Chaos à Conakry

S’il est des articles prémonitoires, Le Point du 26 novembre 2009 peut se prévaloir d’un modèle, avec son papier sur la situation en République de Guinée.

« Comment se débarrasser du fantasque mais sanglant Dadis Camara ? ». L’article nous décrit l’isolement du capitaine Moussa Dadis Camara, à la tête de la junte au pouvoir, et la distance prise par ses proches, le Ministre de la Défense Sékouba Konaté et le responsable de la Sécurité présidentielle, Claude Pivi, depuis le massacre du 28 septembre dernier, quand une manifestation de l’opposition a été réprimée dans le sang, sous la houlette du lieutenant Aboubacar Toumba Diakité, aide de camp du Chef de l’Etat. Pour lui faire quitter le pouvoir, explique l’article, « les Occidentaux tablent sur des dissensions à l’intérieur même du pouvoir militaire. Conakry bruit de rumeurs sur des tentatives de putsch plus fantaisistes que réelles ».

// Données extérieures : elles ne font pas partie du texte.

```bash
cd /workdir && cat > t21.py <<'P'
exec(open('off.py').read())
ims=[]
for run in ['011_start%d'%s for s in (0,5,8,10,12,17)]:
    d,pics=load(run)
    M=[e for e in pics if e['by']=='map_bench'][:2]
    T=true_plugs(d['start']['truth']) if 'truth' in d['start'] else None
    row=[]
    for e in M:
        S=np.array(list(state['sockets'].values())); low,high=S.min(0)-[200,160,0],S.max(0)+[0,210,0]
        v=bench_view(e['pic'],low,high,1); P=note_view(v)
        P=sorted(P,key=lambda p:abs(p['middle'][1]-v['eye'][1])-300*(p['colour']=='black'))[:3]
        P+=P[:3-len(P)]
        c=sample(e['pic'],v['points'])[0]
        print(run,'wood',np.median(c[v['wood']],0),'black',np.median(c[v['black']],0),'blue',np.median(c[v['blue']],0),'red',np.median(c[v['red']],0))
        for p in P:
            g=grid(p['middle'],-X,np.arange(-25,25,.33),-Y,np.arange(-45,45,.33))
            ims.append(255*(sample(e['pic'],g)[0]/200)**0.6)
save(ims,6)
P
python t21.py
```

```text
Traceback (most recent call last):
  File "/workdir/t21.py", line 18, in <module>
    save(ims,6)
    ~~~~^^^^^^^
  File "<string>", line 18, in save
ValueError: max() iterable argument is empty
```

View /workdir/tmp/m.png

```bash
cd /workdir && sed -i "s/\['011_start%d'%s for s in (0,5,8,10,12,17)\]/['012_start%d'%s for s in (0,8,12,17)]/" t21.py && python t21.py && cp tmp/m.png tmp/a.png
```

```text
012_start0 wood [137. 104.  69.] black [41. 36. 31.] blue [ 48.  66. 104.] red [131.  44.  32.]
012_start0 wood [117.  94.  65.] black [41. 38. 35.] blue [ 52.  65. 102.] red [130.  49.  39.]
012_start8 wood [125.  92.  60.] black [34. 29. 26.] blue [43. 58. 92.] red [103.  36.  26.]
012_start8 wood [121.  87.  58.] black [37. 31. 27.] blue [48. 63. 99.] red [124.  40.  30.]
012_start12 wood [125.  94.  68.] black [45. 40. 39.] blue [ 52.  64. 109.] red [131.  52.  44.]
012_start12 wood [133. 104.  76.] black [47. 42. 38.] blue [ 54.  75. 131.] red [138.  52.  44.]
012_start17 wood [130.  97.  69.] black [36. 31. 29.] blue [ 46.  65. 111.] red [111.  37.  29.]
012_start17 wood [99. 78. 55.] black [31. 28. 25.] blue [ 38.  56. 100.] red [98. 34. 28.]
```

Comment en écho, quelque huit jours plus tard, le 3 décembre, l’aide de camp Aboubacar Toumba Diakité entreprenait un coup d’Etat, blessant d’une balle dans la tête le capitaine Dadis Camara. Ascension fulgurante et déclin d’un homme qui, à l’évidence, n’était pas à sa place.

Lorsque le général Lansana Conté, deuxième président de la République de Guinée, décède le 22 décembre 2008 après avoir régné d’une main de fer pendant 24 ans, il laisse un pays exsangue, gangréné par la corruption et le trafic de drogue,  et une population misérable en dépit des immenses richesses minières de ce petit Etat d’Afrique de l’Ouest. Opportuniste, l’obscur capitaine Moussa Dadis Camara prend la tête d’une junte qui déclare la suspension de la Constitution et la dissolution du gouvernement. Un Coup d’Etat pacifique qui, le 23 décembre, porte  Dadis Camara à la magistrature suprême.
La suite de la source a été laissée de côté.